The escalating tariff war kicked off by President Donald Trump has lowered the valuations of companies across multiple sectors. Investors now worry that further escalations in tariffs could tip the U.S. economy into a recession, which may further accelerate the selloff.
With such concerns swirling, investors should focus on creating a well-diversified portfolio that lowers overall risk. In this article, I have identified two relatively recession-resistant stocks that are top investment options right now.
Is Walmart Stock a Good Buy Right Now?
With a market cap of $684.4 billion, Walmart (WMT) is the largest retailer in the world in terms of revenue. Despite its massive size, Walmart grew its sales by 4.1% year-over-year in Q4 of its fiscal 2025. Its adjusted operating income increased 9.4% in Q4 and nearly 10% in fiscal 2025, outpacing sales growth for the second consecutive year.
Technology innovation has been a critical driver of Walmart’s success. Walmart is leveraging artificial intelligence and automation to improve customer experience, optimize supply chains, and boost associate productivity. Notable tech initiatives include an AI agent called “Wally” that helps merchants identify and resolve inventory issues, and coding assistance tools that saved approximately 4 million developer hours last year.
E-commerce has been particularly strong, with 16% growth in Q4. In the quarter ended in January, e-commerce revenue accounted for 18% of total sales. Walmart has expanded same-day delivery to 93% of U.S. households and reports that over 30% of orders now include convenience fees for expedited delivery. The company also recently launched same-day pharmacy delivery, integrating pharmacy, general merchandise, and grocery in a single online order.
Walmart’s diversification into higher-margin businesses is yielding significant results. Global advertising grew 29% to $4.4 billion for the year, with Walmart Connect in the U.S. growing 24% in Q4. Marketplace revenue increased 34%, with nearly 50% of orders fulfilled through Walmart Fulfillment Services. Global membership income rose 21% to $3.8 billion, with Sam’s Club membership growing 13% in the U.S.

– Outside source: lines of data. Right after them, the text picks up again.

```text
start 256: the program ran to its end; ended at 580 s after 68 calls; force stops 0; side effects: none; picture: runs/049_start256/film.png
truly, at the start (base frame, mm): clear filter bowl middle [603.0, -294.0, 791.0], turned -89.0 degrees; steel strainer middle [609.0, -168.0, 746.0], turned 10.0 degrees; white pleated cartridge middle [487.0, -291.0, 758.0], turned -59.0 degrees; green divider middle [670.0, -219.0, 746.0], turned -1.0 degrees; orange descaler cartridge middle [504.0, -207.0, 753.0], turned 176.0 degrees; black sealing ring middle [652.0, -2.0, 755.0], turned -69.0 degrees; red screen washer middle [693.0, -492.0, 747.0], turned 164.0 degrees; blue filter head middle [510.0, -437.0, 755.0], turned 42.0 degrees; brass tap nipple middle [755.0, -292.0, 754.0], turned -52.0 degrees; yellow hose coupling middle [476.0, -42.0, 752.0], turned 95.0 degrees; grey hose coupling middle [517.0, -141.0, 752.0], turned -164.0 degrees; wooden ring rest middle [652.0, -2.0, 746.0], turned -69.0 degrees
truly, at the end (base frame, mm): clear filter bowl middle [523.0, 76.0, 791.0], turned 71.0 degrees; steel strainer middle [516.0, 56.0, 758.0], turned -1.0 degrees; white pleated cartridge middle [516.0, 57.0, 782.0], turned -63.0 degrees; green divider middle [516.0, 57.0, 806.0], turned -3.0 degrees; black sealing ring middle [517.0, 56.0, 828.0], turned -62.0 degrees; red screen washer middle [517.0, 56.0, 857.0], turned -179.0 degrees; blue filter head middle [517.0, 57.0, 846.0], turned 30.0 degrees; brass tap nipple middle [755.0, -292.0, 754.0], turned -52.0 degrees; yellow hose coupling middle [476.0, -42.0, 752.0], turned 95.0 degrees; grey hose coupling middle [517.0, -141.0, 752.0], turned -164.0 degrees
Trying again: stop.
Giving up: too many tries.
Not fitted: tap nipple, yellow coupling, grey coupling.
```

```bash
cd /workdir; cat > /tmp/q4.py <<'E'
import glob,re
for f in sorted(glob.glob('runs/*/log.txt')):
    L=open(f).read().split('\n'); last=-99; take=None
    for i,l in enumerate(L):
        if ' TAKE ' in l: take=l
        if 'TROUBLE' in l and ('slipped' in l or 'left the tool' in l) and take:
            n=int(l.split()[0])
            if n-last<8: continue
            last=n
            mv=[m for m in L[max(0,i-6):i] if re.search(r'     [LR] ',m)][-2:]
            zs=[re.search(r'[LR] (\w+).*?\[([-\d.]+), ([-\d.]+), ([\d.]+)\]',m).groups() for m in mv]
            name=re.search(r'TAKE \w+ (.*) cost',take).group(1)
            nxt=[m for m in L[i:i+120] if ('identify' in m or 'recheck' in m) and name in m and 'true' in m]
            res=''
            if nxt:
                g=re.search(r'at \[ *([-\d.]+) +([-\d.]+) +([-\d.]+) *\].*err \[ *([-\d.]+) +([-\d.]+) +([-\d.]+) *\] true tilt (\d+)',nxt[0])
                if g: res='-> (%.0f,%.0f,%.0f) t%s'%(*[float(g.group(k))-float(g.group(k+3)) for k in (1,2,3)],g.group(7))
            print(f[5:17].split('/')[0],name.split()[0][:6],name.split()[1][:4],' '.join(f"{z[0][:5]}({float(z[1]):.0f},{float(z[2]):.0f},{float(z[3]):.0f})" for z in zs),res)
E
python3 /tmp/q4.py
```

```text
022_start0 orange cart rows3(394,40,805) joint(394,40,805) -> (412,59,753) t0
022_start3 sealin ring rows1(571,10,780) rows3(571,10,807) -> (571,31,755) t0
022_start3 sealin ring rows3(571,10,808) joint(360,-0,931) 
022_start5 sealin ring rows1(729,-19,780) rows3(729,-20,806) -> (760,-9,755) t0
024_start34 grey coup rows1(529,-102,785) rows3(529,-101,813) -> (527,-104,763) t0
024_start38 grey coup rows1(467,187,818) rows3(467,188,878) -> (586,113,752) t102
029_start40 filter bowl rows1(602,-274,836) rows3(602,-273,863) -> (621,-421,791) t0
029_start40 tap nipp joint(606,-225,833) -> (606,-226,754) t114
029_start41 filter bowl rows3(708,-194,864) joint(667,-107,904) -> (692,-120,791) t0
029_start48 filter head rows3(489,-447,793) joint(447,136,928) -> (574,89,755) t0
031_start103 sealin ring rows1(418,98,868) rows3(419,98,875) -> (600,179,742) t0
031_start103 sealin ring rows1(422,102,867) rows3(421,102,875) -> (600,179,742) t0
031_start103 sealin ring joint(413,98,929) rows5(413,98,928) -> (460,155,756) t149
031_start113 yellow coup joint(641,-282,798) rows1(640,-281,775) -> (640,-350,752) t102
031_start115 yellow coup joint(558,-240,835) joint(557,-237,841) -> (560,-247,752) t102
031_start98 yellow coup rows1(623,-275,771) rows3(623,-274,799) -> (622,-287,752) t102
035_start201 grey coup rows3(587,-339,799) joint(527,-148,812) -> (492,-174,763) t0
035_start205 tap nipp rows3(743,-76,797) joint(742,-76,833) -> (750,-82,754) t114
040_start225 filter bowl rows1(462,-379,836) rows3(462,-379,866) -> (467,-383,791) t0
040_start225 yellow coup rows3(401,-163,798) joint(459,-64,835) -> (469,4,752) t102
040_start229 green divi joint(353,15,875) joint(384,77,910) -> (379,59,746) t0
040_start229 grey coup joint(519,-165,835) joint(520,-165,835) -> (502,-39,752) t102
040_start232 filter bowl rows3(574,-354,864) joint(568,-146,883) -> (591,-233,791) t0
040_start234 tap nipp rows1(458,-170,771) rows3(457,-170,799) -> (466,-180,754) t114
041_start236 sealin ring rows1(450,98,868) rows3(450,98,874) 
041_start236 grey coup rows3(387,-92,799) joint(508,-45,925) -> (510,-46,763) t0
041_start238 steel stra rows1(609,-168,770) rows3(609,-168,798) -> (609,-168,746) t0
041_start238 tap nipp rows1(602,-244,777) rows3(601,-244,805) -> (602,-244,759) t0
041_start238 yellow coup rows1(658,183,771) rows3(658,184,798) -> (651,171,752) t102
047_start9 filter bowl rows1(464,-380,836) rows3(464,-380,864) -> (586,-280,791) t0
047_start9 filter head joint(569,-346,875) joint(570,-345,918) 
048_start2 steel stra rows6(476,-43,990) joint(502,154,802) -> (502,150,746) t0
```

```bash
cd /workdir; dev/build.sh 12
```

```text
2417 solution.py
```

Walmart projects 3%-4% consolidated net sales growth for fiscal 2026, with operating income growing faster at 3.5%-5.5%.
Out of the 36 analysts covering WMT stock, 30 recommend “Strong Buy,” four recommend “Moderate Buy,” and two recommend “Hold.” The average target price for Walmart stock is $109.94, indicating upside potential of 30% from current levels.

Is Netflix Stock a Good Buy Right Now?
Like Walmart, Netflix (NFLX) is a household name with a market cap of $393 billion. In Q4 2024, Netflix delivered exceptional financial results, as top-line growth approached 20%. This performance is remarkable, given that the streaming behemoth is already operating at a massive scale with over 300 million subscribers and $39 billion in annual revenue.
According to CFO Spence Neumann, Netflix’s resurgence stems from two tactical initiatives: addressing password sharing and developing an advertising business. The paid sharing solution has now been fully operationalized globally, creating a more effective “value translation engine” to capture demand from expanding entertainment offerings. Meanwhile, the advertising tier shows strong adoption, accounting for 55% of new sign-ups in Q4 across Netflix’s 12 ad markets, with memberships increasing approximately 30% quarter-over-quarter.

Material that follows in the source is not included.